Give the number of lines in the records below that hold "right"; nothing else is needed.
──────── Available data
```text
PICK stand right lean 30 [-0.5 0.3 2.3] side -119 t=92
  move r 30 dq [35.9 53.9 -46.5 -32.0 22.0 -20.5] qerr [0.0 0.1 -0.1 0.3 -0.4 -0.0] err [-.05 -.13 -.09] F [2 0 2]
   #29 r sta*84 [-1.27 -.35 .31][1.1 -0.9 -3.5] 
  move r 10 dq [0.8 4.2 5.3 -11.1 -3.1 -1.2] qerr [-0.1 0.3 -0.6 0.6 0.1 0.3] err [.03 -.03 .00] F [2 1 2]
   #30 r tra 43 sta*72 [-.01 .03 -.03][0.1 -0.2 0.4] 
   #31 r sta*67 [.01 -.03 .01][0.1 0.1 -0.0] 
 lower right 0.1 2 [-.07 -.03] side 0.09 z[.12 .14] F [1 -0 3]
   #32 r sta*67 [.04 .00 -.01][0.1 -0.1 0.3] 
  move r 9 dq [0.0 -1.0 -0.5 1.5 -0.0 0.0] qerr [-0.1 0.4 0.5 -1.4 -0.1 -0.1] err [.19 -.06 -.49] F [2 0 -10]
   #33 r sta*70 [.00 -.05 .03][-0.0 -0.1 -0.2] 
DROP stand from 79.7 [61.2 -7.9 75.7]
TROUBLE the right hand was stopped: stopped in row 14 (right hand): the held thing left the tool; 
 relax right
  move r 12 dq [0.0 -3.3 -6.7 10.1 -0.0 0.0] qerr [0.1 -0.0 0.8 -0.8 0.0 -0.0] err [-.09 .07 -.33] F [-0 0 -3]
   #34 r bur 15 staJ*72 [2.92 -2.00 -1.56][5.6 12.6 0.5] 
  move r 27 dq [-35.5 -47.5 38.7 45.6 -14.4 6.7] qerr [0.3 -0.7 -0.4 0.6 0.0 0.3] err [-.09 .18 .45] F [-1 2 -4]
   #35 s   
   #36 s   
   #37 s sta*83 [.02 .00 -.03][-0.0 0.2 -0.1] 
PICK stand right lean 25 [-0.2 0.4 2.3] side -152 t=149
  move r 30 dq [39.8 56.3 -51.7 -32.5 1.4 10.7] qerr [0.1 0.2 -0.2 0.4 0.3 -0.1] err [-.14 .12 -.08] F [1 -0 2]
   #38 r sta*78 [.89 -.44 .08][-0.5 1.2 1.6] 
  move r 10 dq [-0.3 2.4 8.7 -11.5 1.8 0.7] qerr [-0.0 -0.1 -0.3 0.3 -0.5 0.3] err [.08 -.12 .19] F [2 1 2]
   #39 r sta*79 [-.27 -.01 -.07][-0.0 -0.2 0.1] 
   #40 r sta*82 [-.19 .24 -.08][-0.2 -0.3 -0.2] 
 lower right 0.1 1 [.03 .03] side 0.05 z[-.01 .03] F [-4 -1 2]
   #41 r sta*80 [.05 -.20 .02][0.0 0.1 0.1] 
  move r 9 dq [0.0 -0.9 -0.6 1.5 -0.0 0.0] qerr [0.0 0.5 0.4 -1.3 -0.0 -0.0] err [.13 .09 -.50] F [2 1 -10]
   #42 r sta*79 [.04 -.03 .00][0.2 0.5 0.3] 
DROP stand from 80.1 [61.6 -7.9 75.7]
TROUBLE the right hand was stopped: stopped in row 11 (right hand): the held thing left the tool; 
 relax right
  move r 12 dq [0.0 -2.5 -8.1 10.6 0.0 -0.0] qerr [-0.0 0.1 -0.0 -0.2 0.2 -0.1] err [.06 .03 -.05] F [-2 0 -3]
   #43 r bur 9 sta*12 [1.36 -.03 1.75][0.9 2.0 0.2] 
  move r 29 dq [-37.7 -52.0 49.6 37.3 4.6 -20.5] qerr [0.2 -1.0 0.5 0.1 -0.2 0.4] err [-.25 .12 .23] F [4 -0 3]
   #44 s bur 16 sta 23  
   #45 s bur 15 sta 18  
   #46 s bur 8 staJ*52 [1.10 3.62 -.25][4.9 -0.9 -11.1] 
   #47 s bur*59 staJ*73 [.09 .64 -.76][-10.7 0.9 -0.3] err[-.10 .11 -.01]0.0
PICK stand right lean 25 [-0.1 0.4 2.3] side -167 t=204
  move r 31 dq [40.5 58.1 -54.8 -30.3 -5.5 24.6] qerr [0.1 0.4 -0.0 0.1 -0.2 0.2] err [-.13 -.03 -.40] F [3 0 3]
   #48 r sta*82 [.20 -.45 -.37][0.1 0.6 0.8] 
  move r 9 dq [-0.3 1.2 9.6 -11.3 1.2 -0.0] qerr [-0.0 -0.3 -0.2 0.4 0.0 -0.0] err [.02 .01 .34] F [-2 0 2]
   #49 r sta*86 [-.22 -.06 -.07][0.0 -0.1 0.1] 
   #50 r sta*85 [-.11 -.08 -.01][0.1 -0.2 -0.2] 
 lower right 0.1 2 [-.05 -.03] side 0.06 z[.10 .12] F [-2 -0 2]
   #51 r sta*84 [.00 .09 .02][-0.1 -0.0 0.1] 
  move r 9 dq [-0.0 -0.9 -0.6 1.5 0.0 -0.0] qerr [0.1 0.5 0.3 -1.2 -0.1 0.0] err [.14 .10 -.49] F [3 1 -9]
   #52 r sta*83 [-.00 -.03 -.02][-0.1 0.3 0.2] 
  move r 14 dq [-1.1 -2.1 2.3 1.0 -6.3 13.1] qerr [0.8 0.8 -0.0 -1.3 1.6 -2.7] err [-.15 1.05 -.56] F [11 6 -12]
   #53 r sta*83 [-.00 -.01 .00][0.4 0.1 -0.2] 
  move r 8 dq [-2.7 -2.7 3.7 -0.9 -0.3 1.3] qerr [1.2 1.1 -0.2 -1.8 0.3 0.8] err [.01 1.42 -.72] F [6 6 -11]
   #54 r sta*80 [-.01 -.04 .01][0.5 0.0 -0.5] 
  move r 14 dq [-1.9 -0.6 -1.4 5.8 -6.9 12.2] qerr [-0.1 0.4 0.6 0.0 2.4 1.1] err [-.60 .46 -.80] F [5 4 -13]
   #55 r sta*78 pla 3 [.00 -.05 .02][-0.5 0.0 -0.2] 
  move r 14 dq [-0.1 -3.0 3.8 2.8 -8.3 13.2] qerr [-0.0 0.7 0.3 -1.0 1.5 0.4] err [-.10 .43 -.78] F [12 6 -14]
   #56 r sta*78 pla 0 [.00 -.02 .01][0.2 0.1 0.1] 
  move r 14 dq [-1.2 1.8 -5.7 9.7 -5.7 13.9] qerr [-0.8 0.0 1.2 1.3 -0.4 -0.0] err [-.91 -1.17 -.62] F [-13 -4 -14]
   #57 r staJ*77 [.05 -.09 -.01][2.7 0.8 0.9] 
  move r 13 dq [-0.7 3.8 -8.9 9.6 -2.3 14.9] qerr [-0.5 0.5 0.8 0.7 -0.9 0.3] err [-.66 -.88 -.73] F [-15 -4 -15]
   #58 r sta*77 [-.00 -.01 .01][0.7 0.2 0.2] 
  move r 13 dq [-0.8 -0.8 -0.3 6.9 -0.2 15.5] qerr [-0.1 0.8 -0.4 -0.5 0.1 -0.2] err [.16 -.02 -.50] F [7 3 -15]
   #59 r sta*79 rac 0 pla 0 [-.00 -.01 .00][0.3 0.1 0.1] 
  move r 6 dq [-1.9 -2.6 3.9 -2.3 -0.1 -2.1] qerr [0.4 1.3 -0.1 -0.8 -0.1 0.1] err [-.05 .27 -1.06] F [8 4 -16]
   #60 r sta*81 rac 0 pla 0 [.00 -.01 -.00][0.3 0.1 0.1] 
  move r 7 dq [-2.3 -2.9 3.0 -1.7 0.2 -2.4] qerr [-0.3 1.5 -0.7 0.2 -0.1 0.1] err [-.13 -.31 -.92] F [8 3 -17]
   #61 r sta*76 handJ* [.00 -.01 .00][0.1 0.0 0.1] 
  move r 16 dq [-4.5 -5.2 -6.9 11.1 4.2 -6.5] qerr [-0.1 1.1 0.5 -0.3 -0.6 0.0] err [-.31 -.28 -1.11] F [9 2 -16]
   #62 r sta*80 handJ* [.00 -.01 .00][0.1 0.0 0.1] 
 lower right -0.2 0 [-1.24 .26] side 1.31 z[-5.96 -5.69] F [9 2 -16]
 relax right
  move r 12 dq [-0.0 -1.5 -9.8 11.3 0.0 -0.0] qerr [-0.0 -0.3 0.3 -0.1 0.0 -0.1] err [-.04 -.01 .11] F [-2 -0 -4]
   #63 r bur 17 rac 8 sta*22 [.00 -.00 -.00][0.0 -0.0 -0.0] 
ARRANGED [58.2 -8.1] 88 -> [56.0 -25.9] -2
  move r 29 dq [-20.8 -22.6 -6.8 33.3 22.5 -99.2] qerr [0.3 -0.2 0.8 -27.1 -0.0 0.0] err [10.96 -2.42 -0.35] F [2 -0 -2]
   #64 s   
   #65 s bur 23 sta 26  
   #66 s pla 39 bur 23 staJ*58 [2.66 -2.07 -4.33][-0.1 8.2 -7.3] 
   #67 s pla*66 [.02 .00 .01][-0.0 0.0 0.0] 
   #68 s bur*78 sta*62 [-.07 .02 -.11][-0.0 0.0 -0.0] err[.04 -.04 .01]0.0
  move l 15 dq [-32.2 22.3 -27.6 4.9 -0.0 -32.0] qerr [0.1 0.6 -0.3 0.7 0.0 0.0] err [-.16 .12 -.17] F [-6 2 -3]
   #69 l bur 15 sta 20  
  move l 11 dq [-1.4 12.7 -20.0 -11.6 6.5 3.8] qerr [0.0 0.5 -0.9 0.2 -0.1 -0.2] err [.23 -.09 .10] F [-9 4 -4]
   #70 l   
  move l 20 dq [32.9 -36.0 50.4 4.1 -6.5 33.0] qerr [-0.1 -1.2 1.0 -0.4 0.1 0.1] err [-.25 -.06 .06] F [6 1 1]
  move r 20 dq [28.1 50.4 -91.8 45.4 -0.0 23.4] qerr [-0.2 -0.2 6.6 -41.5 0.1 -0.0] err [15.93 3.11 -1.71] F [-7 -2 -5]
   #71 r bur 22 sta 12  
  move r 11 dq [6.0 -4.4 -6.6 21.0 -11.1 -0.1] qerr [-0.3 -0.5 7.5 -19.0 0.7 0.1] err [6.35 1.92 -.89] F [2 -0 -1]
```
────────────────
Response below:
12